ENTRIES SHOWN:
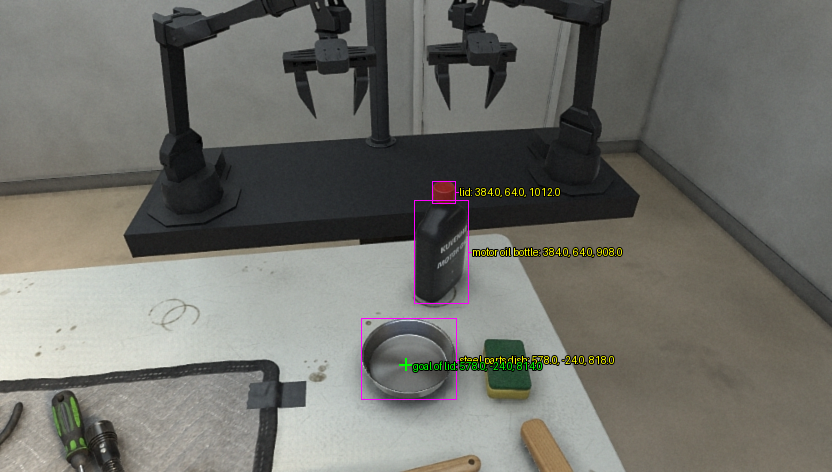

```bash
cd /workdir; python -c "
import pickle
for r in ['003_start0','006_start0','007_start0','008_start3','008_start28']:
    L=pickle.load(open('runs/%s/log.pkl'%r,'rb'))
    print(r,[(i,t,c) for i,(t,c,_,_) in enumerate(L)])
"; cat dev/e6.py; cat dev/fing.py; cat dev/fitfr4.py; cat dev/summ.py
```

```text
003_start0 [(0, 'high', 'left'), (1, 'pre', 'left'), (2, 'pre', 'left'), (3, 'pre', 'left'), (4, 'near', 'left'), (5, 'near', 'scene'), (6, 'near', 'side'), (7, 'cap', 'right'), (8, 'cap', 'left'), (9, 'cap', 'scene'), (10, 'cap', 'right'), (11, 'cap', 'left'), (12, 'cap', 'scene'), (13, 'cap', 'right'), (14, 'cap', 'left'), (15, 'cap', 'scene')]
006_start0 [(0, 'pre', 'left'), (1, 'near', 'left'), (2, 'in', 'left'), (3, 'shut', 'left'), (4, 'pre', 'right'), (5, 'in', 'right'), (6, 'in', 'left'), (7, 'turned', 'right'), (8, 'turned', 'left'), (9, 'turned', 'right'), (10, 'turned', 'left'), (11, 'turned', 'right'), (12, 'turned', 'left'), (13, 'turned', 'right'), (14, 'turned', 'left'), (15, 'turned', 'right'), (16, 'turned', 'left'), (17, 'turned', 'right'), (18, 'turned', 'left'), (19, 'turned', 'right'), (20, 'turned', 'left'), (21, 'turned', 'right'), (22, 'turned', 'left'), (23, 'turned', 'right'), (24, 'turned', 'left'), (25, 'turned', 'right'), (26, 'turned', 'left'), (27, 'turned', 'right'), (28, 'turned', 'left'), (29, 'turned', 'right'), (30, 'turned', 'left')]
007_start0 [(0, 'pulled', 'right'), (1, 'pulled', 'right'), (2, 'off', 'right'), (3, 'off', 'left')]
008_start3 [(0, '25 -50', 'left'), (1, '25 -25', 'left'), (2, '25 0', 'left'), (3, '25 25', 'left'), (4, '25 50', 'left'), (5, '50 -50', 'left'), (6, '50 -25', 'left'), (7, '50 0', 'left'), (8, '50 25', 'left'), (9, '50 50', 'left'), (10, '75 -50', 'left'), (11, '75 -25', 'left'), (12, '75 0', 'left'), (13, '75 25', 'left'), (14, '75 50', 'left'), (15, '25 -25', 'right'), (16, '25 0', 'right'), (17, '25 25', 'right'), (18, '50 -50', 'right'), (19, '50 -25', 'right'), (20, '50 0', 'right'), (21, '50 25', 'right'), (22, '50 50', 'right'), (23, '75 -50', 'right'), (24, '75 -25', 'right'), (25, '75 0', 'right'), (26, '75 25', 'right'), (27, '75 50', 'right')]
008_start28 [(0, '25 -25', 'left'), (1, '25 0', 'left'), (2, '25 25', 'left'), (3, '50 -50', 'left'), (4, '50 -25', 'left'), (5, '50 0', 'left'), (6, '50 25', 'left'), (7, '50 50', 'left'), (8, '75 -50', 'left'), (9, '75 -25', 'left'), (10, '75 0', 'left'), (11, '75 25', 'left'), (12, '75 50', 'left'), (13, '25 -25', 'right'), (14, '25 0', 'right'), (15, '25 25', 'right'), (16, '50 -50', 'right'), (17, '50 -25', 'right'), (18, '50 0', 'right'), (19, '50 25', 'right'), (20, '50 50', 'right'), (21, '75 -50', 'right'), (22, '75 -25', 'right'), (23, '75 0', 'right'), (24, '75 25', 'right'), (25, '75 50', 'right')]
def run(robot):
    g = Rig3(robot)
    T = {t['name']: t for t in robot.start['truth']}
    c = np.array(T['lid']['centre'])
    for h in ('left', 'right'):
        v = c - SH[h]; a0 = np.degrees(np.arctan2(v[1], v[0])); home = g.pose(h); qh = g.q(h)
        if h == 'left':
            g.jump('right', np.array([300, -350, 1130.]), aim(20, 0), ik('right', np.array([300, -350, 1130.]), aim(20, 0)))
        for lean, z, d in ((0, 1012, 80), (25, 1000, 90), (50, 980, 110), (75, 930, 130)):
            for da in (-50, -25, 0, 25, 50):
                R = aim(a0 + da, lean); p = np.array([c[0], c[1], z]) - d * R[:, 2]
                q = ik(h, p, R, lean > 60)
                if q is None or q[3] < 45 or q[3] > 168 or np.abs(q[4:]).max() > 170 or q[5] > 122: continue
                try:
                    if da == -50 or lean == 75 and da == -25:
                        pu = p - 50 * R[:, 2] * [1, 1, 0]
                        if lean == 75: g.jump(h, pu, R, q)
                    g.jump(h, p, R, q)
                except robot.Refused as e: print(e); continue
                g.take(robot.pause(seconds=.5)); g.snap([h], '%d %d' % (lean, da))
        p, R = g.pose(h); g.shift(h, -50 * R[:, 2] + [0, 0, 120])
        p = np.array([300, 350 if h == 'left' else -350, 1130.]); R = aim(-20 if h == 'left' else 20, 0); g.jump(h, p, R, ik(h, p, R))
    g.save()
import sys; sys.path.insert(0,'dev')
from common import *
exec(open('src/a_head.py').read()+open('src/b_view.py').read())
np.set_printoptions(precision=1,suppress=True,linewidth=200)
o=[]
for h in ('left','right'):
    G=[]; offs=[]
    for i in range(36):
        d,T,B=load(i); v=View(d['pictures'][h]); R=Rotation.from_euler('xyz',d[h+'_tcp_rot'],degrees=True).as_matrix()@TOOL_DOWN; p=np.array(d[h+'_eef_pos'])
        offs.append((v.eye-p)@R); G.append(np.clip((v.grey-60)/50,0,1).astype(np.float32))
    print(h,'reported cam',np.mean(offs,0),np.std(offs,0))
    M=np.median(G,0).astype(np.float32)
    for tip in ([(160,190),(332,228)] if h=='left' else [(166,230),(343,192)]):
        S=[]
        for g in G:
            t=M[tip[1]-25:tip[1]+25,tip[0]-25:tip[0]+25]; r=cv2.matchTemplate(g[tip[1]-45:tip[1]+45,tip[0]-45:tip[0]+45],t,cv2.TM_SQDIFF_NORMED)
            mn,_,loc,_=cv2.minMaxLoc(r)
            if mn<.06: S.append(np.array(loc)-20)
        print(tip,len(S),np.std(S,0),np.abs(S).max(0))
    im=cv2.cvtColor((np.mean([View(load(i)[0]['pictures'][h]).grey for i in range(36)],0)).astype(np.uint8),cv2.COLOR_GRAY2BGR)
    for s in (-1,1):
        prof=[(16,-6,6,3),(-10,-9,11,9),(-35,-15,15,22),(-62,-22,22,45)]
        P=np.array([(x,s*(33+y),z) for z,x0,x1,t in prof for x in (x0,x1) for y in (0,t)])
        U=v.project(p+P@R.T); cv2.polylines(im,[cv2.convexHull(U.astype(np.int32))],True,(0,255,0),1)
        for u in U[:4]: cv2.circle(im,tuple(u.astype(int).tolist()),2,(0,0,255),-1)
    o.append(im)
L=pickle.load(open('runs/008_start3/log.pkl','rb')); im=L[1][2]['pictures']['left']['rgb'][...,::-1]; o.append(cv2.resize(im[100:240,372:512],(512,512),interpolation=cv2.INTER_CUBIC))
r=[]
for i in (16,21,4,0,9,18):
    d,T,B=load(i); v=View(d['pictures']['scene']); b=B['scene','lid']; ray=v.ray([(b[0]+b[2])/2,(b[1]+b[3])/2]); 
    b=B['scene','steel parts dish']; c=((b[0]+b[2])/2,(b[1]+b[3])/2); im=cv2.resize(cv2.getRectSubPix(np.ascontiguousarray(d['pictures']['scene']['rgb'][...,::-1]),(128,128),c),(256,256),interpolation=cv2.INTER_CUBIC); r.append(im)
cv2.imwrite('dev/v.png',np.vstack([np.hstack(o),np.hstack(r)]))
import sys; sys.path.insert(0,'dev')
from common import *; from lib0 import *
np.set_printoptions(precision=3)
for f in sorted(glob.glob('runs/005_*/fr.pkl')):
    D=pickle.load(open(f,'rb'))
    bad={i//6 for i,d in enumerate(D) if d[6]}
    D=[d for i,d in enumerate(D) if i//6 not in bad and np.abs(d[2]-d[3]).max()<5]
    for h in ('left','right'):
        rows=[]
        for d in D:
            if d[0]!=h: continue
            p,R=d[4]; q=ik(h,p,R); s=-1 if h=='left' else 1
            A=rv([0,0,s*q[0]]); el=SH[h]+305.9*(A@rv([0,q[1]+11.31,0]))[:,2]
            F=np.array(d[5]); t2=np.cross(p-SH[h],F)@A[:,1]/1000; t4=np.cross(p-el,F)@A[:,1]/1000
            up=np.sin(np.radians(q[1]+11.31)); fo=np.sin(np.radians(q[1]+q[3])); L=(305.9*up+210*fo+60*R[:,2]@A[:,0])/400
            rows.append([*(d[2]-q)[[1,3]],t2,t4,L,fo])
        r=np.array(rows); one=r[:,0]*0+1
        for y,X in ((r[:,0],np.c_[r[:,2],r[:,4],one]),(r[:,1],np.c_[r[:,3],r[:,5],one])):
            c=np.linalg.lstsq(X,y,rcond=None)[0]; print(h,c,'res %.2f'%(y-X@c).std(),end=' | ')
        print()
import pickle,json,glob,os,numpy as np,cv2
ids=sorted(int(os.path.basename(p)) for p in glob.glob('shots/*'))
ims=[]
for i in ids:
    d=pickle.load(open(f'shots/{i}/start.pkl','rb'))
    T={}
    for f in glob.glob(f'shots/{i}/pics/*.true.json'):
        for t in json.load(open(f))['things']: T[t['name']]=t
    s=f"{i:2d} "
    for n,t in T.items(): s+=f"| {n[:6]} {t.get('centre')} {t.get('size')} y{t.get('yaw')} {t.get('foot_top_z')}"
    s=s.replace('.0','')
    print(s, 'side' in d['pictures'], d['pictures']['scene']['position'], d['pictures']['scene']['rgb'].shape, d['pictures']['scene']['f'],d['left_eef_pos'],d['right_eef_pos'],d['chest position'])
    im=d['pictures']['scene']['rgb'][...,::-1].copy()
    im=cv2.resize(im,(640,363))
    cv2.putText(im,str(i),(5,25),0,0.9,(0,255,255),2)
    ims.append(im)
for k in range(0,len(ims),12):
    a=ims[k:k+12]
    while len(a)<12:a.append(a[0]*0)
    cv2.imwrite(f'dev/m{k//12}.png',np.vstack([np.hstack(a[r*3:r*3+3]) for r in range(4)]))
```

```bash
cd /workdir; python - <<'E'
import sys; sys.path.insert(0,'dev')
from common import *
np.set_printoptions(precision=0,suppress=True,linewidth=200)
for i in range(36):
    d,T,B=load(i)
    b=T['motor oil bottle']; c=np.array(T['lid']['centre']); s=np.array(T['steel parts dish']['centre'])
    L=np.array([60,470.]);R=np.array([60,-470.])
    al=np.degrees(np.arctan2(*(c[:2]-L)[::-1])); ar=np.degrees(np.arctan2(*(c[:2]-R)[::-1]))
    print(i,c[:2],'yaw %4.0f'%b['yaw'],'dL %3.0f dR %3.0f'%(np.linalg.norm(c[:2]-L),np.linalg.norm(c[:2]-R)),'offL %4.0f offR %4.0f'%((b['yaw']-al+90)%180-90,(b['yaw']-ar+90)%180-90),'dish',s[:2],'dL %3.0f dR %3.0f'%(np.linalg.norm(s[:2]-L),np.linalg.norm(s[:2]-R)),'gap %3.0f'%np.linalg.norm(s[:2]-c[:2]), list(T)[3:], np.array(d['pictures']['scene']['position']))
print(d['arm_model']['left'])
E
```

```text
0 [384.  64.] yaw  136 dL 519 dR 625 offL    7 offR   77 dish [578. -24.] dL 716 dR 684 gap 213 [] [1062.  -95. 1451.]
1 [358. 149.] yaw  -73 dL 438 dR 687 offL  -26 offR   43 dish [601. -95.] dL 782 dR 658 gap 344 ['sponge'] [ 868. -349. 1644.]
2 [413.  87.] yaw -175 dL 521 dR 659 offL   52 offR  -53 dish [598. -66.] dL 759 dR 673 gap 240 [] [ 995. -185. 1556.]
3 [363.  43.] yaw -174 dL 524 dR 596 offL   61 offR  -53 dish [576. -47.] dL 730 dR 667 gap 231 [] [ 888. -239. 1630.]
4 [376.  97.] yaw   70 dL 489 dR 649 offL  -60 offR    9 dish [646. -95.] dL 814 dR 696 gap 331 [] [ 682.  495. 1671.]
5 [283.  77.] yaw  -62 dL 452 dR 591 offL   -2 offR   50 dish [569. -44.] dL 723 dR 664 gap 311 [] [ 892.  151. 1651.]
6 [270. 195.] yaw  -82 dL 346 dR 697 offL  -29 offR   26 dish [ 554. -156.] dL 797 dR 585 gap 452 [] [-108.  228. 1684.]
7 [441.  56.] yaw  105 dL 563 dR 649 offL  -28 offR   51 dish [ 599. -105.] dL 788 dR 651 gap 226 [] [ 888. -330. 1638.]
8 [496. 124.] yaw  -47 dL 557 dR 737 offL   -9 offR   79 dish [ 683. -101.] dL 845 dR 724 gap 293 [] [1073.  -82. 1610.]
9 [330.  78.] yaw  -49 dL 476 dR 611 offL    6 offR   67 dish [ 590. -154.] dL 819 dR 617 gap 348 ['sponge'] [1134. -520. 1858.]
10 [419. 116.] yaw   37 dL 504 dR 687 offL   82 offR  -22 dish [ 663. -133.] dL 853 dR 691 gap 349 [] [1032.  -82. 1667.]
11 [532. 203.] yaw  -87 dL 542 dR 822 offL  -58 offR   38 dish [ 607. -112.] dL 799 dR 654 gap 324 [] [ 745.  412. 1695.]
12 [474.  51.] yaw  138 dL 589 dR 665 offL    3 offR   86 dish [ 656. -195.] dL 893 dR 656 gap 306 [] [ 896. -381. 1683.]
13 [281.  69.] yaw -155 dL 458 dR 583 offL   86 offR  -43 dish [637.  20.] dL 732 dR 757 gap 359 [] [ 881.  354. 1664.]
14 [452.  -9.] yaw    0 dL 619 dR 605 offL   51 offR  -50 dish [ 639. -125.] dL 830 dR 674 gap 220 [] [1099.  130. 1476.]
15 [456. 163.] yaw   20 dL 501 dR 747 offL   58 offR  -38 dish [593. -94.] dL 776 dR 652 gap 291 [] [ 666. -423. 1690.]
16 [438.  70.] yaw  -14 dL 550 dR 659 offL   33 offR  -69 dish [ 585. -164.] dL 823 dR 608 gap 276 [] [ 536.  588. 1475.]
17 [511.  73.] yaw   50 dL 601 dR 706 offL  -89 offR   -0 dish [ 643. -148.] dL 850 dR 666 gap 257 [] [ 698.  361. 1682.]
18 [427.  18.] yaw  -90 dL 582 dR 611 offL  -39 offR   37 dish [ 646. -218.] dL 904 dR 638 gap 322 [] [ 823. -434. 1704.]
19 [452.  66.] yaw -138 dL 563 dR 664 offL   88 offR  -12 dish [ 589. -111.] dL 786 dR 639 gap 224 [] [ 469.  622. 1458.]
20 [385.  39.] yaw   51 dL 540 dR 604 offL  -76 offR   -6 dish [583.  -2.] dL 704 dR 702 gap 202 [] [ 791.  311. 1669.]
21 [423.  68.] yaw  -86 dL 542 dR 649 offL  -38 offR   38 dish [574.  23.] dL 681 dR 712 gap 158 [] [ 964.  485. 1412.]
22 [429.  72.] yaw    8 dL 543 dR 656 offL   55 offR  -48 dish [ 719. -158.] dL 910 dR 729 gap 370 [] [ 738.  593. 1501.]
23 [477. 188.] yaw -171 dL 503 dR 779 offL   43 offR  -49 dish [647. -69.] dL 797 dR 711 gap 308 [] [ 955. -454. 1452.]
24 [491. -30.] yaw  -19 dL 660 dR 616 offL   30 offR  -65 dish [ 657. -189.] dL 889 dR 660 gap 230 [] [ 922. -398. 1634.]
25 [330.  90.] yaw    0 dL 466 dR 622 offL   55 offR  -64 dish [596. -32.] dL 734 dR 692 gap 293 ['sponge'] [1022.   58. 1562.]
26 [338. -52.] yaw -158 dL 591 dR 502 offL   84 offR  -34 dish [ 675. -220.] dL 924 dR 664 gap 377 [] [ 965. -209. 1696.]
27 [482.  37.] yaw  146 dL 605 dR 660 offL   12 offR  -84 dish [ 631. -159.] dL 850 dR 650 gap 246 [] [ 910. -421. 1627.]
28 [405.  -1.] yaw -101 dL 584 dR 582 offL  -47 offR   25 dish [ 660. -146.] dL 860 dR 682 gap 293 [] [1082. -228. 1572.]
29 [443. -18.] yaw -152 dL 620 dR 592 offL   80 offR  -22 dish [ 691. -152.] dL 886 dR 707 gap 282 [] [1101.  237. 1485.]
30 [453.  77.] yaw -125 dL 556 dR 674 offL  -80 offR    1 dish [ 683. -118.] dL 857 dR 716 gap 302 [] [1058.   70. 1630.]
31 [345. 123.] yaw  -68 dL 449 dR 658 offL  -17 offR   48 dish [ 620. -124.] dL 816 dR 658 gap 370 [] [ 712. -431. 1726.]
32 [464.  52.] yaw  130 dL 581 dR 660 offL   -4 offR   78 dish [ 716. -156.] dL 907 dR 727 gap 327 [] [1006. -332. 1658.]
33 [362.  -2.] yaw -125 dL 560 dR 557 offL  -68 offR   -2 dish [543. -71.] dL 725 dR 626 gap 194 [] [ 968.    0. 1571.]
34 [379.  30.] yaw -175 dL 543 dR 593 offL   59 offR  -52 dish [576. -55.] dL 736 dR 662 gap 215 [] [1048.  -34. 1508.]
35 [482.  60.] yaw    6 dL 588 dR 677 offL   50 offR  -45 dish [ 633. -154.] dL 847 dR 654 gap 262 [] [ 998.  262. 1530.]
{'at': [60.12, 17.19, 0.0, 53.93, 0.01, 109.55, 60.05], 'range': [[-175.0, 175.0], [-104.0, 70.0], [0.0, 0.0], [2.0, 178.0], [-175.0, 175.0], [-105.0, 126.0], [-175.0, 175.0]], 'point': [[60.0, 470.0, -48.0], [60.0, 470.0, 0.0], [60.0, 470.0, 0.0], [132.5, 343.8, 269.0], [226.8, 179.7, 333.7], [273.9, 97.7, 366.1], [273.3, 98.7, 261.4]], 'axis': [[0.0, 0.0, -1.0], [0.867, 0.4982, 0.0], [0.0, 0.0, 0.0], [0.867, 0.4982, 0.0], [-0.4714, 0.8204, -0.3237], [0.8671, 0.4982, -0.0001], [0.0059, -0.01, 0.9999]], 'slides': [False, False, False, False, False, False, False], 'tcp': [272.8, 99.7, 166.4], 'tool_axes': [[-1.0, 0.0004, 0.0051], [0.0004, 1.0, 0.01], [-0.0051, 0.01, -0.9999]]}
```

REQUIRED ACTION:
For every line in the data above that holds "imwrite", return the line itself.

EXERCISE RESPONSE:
cv2.imwrite('dev/v.png',np.vstack([np.hstack(o),np.hstack(r)]))
    cv2.imwrite(f'dev/m{k//12}.png',np.vstack([np.hstack(a[r*3:r*3+3]) for r in range(4)]))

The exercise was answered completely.